The Bill Gates-backed startup uses AI to concentrate sunlight.

If solar energy is truly going to take over from fossil fuels, it needs to be hot enough for not only generating power, but replacing industrial processes outright -- and even the 1,049F of the best solar concentrator systems wouldn't cut it. Heliogen, however, may have finally cracked that barrier. The Bill Gates-backed startup has successfully concentrated solar energy at "breakthrough" temperatures above 1,832F, making it toasty enough to replace fossil fuels for industrial tasks like producing cement or steel.

The trick is the use of computer vision (aka a form of AI) to align a large array of mirrors as they reflect sunlight on a solitary target. That allows for the kind of accuracy that hasn't been possible until now.

There's still a lot of work to go before the technology enters real-world use. Heliogen achieved the record heat levels the first day of its plant's operation, company founder Bill Gross told CNN. While impressive, it won't immediately translate to a practical solution.

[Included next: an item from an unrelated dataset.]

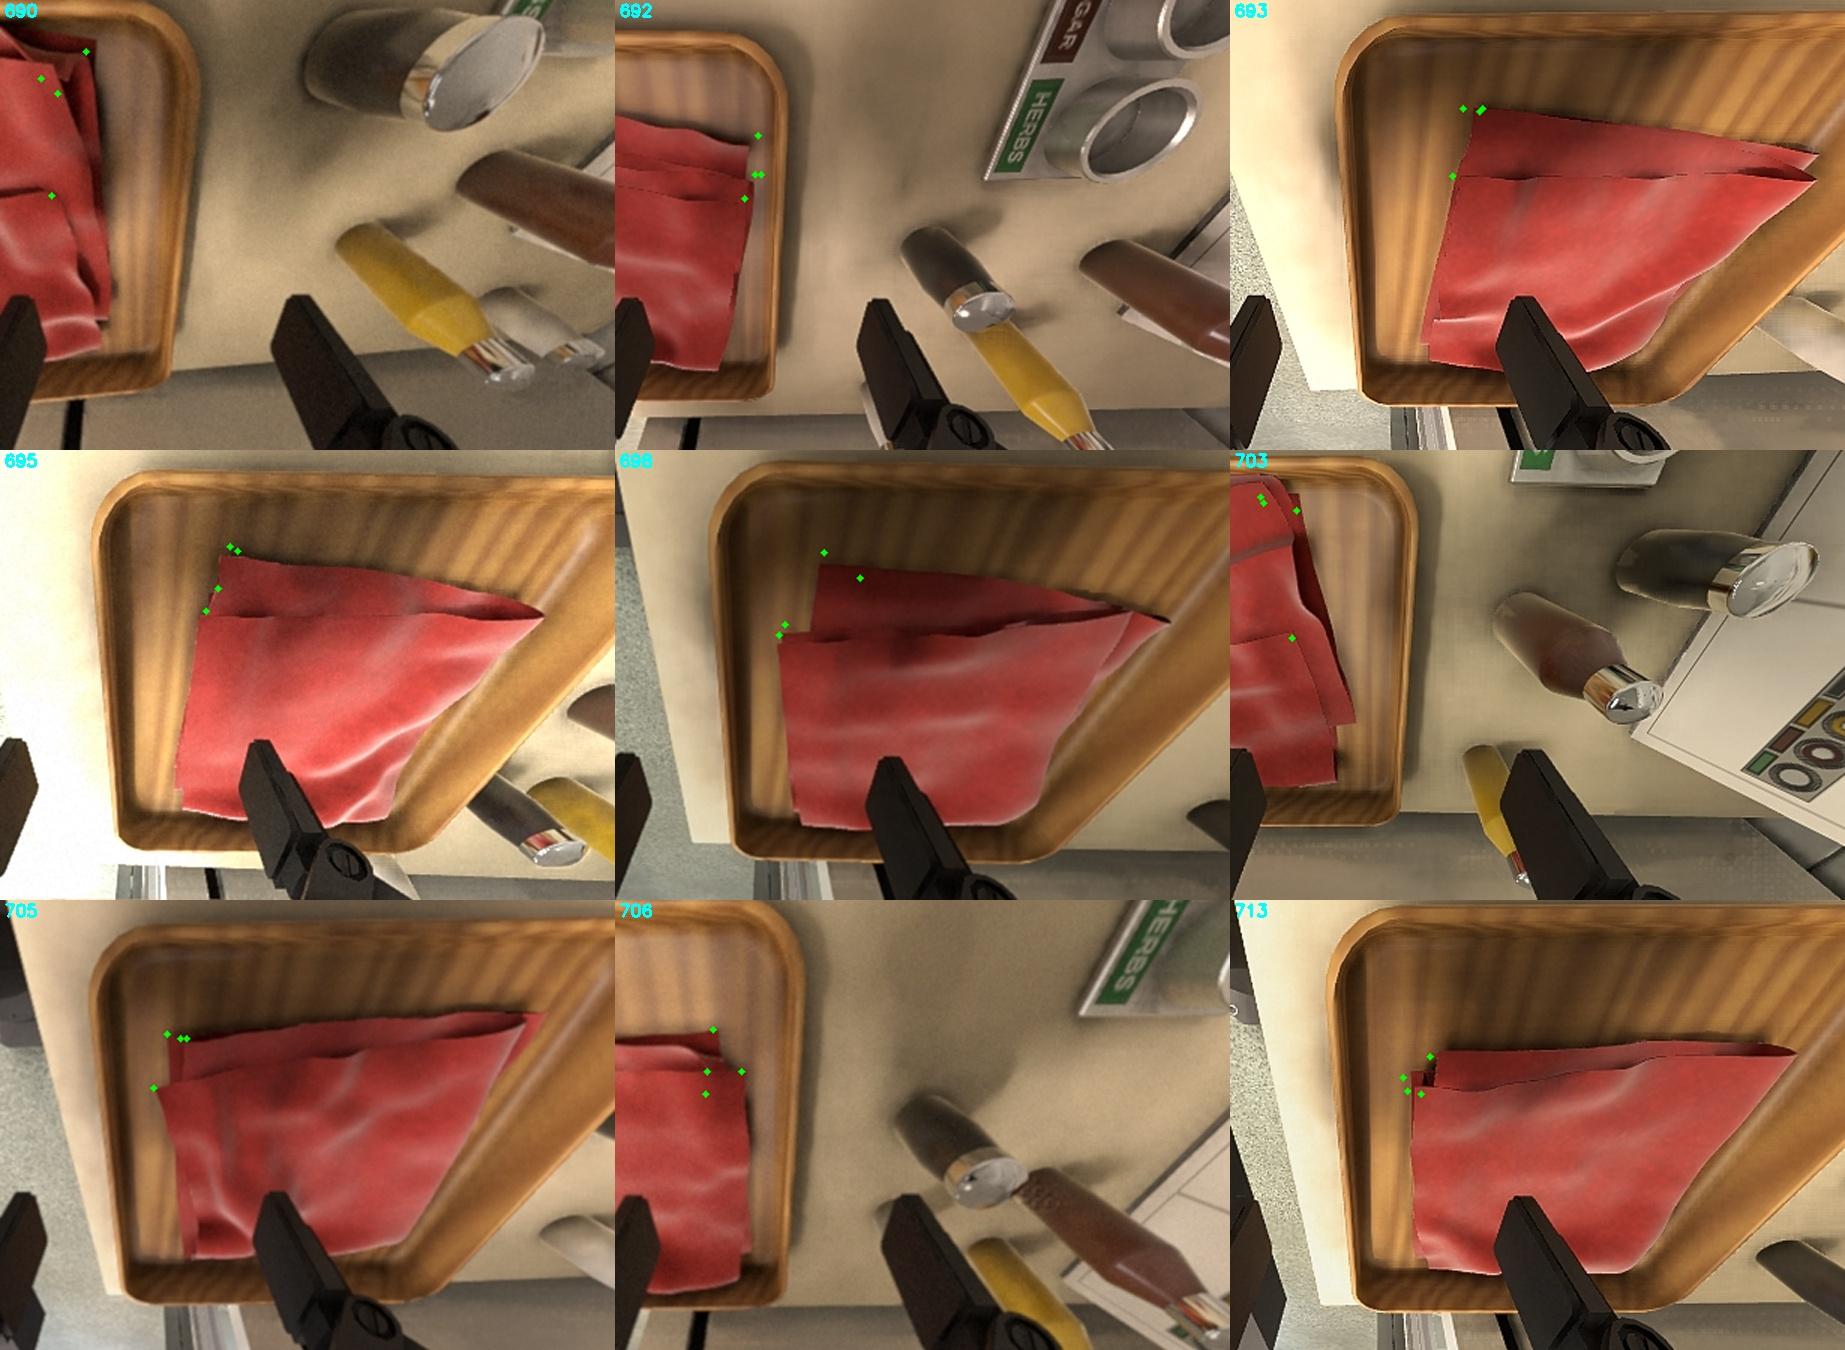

Nonetheless, the implications are huge. As Gates noted in the announcement, industrial processes are responsible for over 20 percent of emissions. If the technology can cut even a portion those emissions, that could help keep global warming in check. Heliogen has greater ambitions, too. It ultimately hopes to reach temperatures of 2,732F, which would be hot enough to create hydrogen and synthetic gas. At that point, you'd have clean energy being used to produce more clean energy -- there would be relatively little need to generate emissions in the first place.